Rodolfo Cardenal
El oficialismo no se cansa de prometer cambios. A veces, anuncia la transformación del país. A veces, habla de reinventarlo. En algunas ocasiones, declara que la reinvención está consumada. En otras, está por llegar. La versión del cambio varía según el humor del vocero. En lo único en que todos coinciden es en no concretar qué van a hacer y cuándo lo harán. El cambio es un tópico del discurso oficial.
La promesa de cambios indefinidos y a muy largo plazo ha salido a relucir a raíz del acomodo de la Constitución para dejarla a merced de los dictados de Bukele. Sus voceros alegan por él que la reforma es necesaria para facilitarle la transformación del país. Nadie sabe bien en qué, cómo y cuándo. Los defensores confían ciegamente en su juicio. Cualquier cosa que haga la recibirán bien y la agradecerán. El oficialismo confunde interesadamente a estos fanáticos con el pueblo para defender la anulación de la norma constitucional. El pueblo “demanda”, “el pueblo decide” y “el pueblo sabe qué quiere”, repiten imperturbables. Pero no lo consultaron. Tampoco les interesaba conocer su opinión.
Invocar el querer popular cuando se mantiene secuestrado al pueblo y al Estado salvadoreño es cínico. El pueblo sabe bien qué quiere. Un sector no despreciable expresó sus deseos en la manifestación del 1 de mayo. El pueblo quiere empleos dignos, reducción de la inflación, liberación de los inocentes, aparición de los desaparecidos, vivienda, salud, educación, derecho y justicia, honestidad y democracia. Las mayorías que se abstuvieron en las últimas elecciones rechazaron con su ausencia a Bukele y al oficialismo. Las que huyen buscan en el norte las oportunidades que aquí no encuentran. Muchos pandilleros optaron por el crimen porque no hallaron alternativas. De todas maneras, si Bukele y los suyos quisieran, podrían conocer de primera mano lo que el pueblo quiere. En lugar de usurpar su parecer, deberían salir al encuentro de las comunidades y los vecindarios golpeados por el capitalismo neoliberal, la desidia gubernamental y la represión militar para escuchar sus quejas y sus demandas.
A pesar de su claridad, el oficialismo no se hace cargo del querer popular. No tiene recursos ni voluntad política para satisfacerlo. Además, su tarea no consiste en atender las necesidades de la gente, sino en ejecutar las órdenes de Bukele y su entorno, los únicos con poder de decisión. Sus legisladores no ratificaron la reforma constitucional que declaraba el acceso al agua un derecho, aun cuando es respaldada por la inmensa mayoría de la opinión pública, porque Bukele, por razones desconocidas, pero fáciles de adivinar, no se los indicó. Solo aprobaron, sin estudio, sin consulta y sin discusión, ni siquiera entre ellos mismos, colocar la Constitución a disposición de sus caprichos. No hay, pues, que lamentar la reducción de unas comisiones legislativas que no analizan, no escuchan, ni deliberan. La dispensa de trámites es la orden del día. Invocar el querer popular es hipócrita.

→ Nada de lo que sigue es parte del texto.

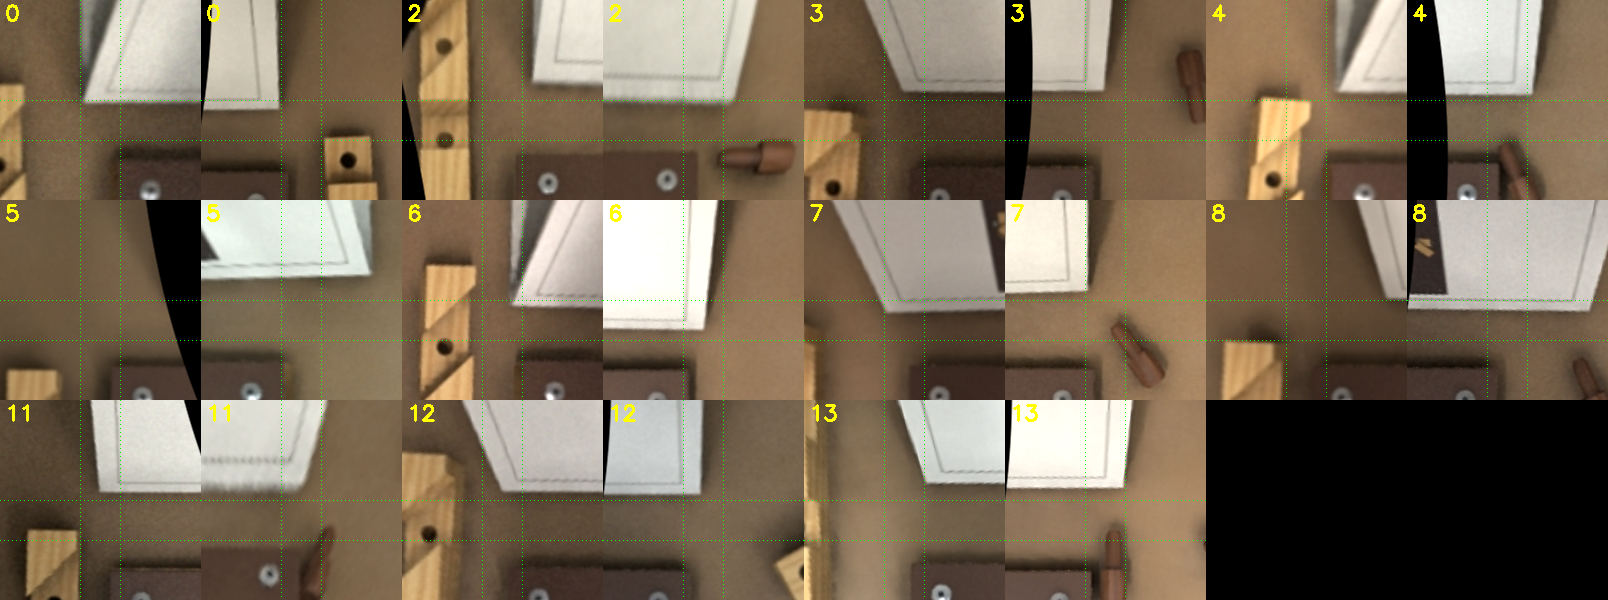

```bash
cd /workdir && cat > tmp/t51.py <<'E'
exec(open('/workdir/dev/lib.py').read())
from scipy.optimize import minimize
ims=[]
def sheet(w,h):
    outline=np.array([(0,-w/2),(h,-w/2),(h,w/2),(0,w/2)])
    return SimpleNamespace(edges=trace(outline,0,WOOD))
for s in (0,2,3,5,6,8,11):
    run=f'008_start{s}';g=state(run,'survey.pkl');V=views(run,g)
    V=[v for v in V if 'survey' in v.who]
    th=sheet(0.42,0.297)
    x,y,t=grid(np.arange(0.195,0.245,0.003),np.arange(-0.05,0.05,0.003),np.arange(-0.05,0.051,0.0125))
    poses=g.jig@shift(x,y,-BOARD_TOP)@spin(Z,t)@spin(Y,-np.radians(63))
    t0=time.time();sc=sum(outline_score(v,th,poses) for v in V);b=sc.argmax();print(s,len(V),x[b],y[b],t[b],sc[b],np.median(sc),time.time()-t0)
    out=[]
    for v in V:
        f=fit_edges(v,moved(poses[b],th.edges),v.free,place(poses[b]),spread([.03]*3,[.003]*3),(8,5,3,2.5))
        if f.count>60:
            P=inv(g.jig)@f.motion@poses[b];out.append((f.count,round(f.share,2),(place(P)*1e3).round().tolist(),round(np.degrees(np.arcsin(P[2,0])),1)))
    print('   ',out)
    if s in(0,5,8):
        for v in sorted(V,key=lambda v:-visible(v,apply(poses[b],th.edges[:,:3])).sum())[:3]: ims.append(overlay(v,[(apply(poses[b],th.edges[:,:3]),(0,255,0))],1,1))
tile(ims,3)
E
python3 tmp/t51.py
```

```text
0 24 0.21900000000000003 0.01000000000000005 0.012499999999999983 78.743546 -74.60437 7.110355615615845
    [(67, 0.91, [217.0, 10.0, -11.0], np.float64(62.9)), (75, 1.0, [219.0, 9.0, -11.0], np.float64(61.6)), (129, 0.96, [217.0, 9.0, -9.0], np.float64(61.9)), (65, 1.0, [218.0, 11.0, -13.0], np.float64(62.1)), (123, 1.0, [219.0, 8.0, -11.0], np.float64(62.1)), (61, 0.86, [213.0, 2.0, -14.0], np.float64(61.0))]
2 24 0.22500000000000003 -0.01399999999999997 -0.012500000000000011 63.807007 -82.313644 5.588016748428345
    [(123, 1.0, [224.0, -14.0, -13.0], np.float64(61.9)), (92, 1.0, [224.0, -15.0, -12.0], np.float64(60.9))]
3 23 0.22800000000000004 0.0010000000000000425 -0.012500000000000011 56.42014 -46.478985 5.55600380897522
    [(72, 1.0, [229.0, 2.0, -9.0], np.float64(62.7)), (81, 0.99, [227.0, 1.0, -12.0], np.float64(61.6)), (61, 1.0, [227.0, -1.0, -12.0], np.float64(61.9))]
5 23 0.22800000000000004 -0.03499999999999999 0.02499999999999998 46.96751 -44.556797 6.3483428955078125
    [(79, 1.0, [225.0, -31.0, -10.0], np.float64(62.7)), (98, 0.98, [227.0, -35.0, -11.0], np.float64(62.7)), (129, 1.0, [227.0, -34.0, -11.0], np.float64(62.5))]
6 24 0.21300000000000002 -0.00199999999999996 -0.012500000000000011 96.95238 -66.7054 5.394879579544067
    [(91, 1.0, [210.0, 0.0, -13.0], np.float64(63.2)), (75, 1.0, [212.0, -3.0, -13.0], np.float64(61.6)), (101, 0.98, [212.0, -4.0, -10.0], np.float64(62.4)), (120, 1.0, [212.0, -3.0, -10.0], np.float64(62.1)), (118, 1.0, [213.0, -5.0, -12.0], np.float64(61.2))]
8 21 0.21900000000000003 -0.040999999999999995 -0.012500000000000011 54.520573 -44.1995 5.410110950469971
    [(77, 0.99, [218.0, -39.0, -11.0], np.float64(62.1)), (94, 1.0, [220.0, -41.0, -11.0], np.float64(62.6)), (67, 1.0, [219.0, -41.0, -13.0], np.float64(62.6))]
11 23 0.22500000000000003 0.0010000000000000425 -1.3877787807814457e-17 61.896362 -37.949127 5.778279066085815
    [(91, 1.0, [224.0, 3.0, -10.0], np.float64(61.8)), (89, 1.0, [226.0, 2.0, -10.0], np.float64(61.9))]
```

Conscientes de su triste papel, los funcionarios nunca se comprometen. Se contentan con anunciar cambios indeterminados y lejanos. Sus promesas son vacías, sin plazo y, de hecho, sin posibilidad real de cumplimiento. No van más allá de un vago “lo vamos a hacer”, pero “paso a paso”, como si el hambre y la enfermedad pudieran esperar. En el mejor de los casos, harán algo para aliviarlos cuando Bukele así lo determine. Y no tanto para remediar esas tribulaciones como para alimentar la popularidad del mandatario. Solo una creciente presión popular por tanto sufrimiento y olvido acumulado podrá forzar algunos cambios.
Después de cinco años de autoritarismo, la única transformación innegable es la división del país en dos partes. Una para minorías extranjeras y locales acomodadas, y otra para mayorías empobrecidas e impresentables. El país de Bukele es el de los turistas, los deportistas, las mises y los creadores de contenido digital. El otro es el de las mayorías oprimidas y vulnerables. En el primero, invierte dólares prestados. El otro lo ha abandonado a su suerte. Los habitantes del primero gozan de privilegios migratorios, tributarios y económicos. Los más distinguidos tienen la rara distinción de ser recibidos en audiencia privada por el dictador. Los del otro país son expulsados violentamente de los espacios públicos, porque su miseria afea el paisaje construido para los primeros. El comercio ambulante e informal de la pobrería es antiestético y vergonzoso.
Aparentemente, la apuesta de Bukele es que las mayorías excluidas se rindan, huyan y envíen remesas para financiar el país que las desconoce, o que se abandonen con resignación a la muerte lenta del hambre y la enfermedad.